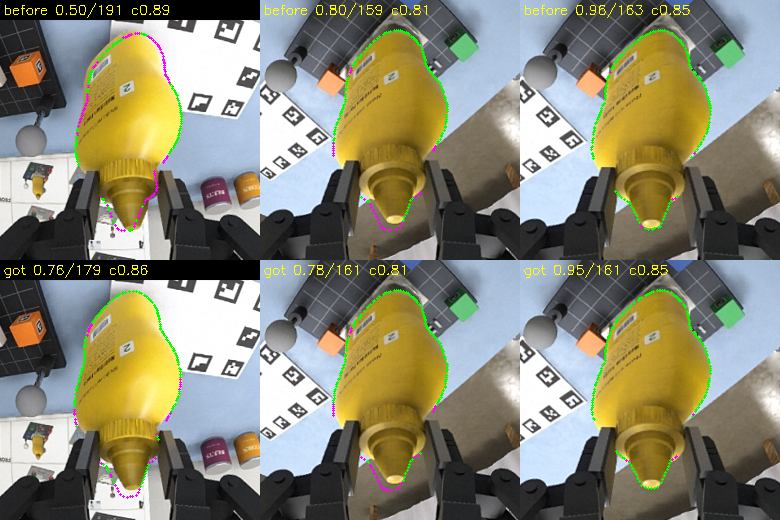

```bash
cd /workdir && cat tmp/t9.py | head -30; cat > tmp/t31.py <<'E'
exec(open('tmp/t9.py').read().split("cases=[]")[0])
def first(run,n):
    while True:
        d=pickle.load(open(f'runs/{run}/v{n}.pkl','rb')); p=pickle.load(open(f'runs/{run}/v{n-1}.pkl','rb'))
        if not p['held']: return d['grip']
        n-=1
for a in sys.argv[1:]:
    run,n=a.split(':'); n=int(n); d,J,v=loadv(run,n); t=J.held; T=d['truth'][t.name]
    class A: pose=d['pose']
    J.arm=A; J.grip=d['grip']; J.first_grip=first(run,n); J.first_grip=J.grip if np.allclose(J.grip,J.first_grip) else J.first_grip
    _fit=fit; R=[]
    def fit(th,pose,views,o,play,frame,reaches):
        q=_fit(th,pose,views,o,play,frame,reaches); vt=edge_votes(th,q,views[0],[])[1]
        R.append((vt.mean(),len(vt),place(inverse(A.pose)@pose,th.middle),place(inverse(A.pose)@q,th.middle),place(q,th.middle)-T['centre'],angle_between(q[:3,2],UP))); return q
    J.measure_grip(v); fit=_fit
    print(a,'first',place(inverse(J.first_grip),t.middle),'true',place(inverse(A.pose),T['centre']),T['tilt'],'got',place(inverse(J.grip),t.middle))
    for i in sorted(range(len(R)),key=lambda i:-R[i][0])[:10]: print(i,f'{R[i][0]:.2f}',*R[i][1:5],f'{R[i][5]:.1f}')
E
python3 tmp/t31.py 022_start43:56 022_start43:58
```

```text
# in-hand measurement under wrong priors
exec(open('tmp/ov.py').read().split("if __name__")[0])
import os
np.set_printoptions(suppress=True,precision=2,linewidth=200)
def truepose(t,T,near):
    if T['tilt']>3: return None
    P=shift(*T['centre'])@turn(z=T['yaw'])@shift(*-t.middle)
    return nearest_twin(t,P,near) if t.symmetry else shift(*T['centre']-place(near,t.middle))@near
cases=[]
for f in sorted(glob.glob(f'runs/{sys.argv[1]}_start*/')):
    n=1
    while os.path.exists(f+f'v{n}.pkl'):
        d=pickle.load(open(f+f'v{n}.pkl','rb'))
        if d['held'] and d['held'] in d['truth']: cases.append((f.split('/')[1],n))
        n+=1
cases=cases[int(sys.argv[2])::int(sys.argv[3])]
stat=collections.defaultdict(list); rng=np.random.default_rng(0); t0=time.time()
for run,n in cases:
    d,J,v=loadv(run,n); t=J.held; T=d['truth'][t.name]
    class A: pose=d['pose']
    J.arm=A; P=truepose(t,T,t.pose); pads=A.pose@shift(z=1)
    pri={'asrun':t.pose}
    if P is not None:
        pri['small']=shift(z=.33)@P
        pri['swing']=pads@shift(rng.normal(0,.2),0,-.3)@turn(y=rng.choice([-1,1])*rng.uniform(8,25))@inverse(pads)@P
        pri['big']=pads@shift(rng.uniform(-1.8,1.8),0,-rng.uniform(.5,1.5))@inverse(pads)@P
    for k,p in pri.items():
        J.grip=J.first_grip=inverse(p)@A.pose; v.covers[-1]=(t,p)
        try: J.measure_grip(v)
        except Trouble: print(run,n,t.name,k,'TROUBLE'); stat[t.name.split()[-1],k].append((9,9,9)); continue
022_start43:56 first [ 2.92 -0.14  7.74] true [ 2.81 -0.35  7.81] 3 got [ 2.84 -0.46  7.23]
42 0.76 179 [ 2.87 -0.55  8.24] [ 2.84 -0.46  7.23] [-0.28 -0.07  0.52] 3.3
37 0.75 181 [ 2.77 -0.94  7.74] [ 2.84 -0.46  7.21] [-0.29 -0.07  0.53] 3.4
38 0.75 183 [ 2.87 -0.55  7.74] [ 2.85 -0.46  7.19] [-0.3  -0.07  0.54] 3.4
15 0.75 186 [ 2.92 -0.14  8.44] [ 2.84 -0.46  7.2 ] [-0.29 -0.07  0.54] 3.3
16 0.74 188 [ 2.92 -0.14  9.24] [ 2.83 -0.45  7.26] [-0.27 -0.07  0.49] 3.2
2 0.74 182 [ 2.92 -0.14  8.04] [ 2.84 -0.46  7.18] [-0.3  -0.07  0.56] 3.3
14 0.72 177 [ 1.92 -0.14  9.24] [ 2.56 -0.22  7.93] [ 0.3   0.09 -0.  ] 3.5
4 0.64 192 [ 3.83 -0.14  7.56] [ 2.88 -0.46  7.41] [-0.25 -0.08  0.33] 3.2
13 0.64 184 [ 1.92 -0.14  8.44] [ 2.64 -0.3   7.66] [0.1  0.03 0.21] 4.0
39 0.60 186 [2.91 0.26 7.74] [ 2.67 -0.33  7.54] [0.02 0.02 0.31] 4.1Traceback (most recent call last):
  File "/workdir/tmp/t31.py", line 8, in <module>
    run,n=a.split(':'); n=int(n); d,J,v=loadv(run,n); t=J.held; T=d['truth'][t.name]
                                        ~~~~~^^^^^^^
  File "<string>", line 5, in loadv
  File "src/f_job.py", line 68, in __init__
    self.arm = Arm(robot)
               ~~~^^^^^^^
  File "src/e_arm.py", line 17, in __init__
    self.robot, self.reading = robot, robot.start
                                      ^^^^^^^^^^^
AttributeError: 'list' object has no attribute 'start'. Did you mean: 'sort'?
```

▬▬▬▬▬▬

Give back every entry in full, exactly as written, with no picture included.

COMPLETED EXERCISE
```bash
cd /workdir && cat tmp/t9.py | head -30; cat > tmp/t31.py <<'E'
exec(open('tmp/t9.py').read().split("cases=[]")[0])
def first(run,n):
    while True:
        d=pickle.load(open(f'runs/{run}/v{n}.pkl','rb')); p=pickle.load(open(f'runs/{run}/v{n-1}.pkl','rb'))
        if not p['held']: return d['grip']
        n-=1
for a in sys.argv[1:]:
    run,n=a.split(':'); n=int(n); d,J,v=loadv(run,n); t=J.held; T=d['truth'][t.name]
    class A: pose=d['pose']
    J.arm=A; J.grip=d['grip']; J.first_grip=first(run,n); J.first_grip=J.grip if np.allclose(J.grip,J.first_grip) else J.first_grip
    _fit=fit; R=[]
    def fit(th,pose,views,o,play,frame,reaches):
        q=_fit(th,pose,views,o,play,frame,reaches); vt=edge_votes(th,q,views[0],[])[1]
        R.append((vt.mean(),len(vt),place(inverse(A.pose)@pose,th.middle),place(inverse(A.pose)@q,th.middle),place(q,th.middle)-T['centre'],angle_between(q[:3,2],UP))); return q
    J.measure_grip(v); fit=_fit
    print(a,'first',place(inverse(J.first_grip),t.middle),'true',place(inverse(A.pose),T['centre']),T['tilt'],'got',place(inverse(J.grip),t.middle))
    for i in sorted(range(len(R)),key=lambda i:-R[i][0])[:10]: print(i,f'{R[i][0]:.2f}',*R[i][1:5],f'{R[i][5]:.1f}')
E
python3 tmp/t31.py 022_start43:56 022_start43:58
```

```text
# in-hand measurement under wrong priors
exec(open('tmp/ov.py').read().split("if __name__")[0])
import os
np.set_printoptions(suppress=True,precision=2,linewidth=200)
def truepose(t,T,near):
    if T['tilt']>3: return None
    P=shift(*T['centre'])@turn(z=T['yaw'])@shift(*-t.middle)
    return nearest_twin(t,P,near) if t.symmetry else shift(*T['centre']-place(near,t.middle))@near
cases=[]
for f in sorted(glob.glob(f'runs/{sys.argv[1]}_start*/')):
    n=1
    while os.path.exists(f+f'v{n}.pkl'):
        d=pickle.load(open(f+f'v{n}.pkl','rb'))
        if d['held'] and d['held'] in d['truth']: cases.append((f.split('/')[1],n))
        n+=1
cases=cases[int(sys.argv[2])::int(sys.argv[3])]
stat=collections.defaultdict(list); rng=np.random.default_rng(0); t0=time.time()
for run,n in cases:
    d,J,v=loadv(run,n); t=J.held; T=d['truth'][t.name]
    class A: pose=d['pose']
    J.arm=A; P=truepose(t,T,t.pose); pads=A.pose@shift(z=1)
    pri={'asrun':t.pose}
    if P is not None:
        pri['small']=shift(z=.33)@P
        pri['swing']=pads@shift(rng.normal(0,.2),0,-.3)@turn(y=rng.choice([-1,1])*rng.uniform(8,25))@inverse(pads)@P
        pri['big']=pads@shift(rng.uniform(-1.8,1.8),0,-rng.uniform(.5,1.5))@inverse(pads)@P
    for k,p in pri.items():
        J.grip=J.first_grip=inverse(p)@A.pose; v.covers[-1]=(t,p)
        try: J.measure_grip(v)
        except Trouble: print(run,n,t.name,k,'TROUBLE'); stat[t.name.split()[-1],k].append((9,9,9)); continue
022_start43:56 first [ 2.92 -0.14  7.74] true [ 2.81 -0.35  7.81] 3 got [ 2.84 -0.46  7.23]
42 0.76 179 [ 2.87 -0.55  8.24] [ 2.84 -0.46  7.23] [-0.28 -0.07  0.52] 3.3
37 0.75 181 [ 2.77 -0.94  7.74] [ 2.84 -0.46  7.21] [-0.29 -0.07  0.53] 3.4
38 0.75 183 [ 2.87 -0.55  7.74] [ 2.85 -0.46  7.19] [-0.3  -0.07  0.54] 3.4
15 0.75 186 [ 2.92 -0.14  8.44] [ 2.84 -0.46  7.2 ] [-0.29 -0.07  0.54] 3.3
16 0.74 188 [ 2.92 -0.14  9.24] [ 2.83 -0.45  7.26] [-0.27 -0.07  0.49] 3.2
2 0.74 182 [ 2.92 -0.14  8.04] [ 2.84 -0.46  7.18] [-0.3  -0.07  0.56] 3.3
14 0.72 177 [ 1.92 -0.14  9.24] [ 2.56 -0.22  7.93] [ 0.3   0.09 -0.  ] 3.5
4 0.64 192 [ 3.83 -0.14  7.56] [ 2.88 -0.46  7.41] [-0.25 -0.08  0.33] 3.2
13 0.64 184 [ 1.92 -0.14  8.44] [ 2.64 -0.3   7.66] [0.1  0.03 0.21] 4.0
39 0.60 186 [2.91 0.26 7.74] [ 2.67 -0.33  7.54] [0.02 0.02 0.31] 4.1Traceback (most recent call last):
  File "/workdir/tmp/t31.py", line 8, in <module>
    run,n=a.split(':'); n=int(n); d,J,v=loadv(run,n); t=J.held; T=d['truth'][t.name]
                                        ~~~~~^^^^^^^
  File "<string>", line 5, in loadv
  File "src/f_job.py", line 68, in __init__
    self.arm = Arm(robot)
               ~~~^^^^^^^
  File "src/e_arm.py", line 17, in __init__
    self.robot, self.reading = robot, robot.start
                                      ^^^^^^^^^^^
AttributeError: 'list' object has no attribute 'start'. Did you mean: 'sort'?
```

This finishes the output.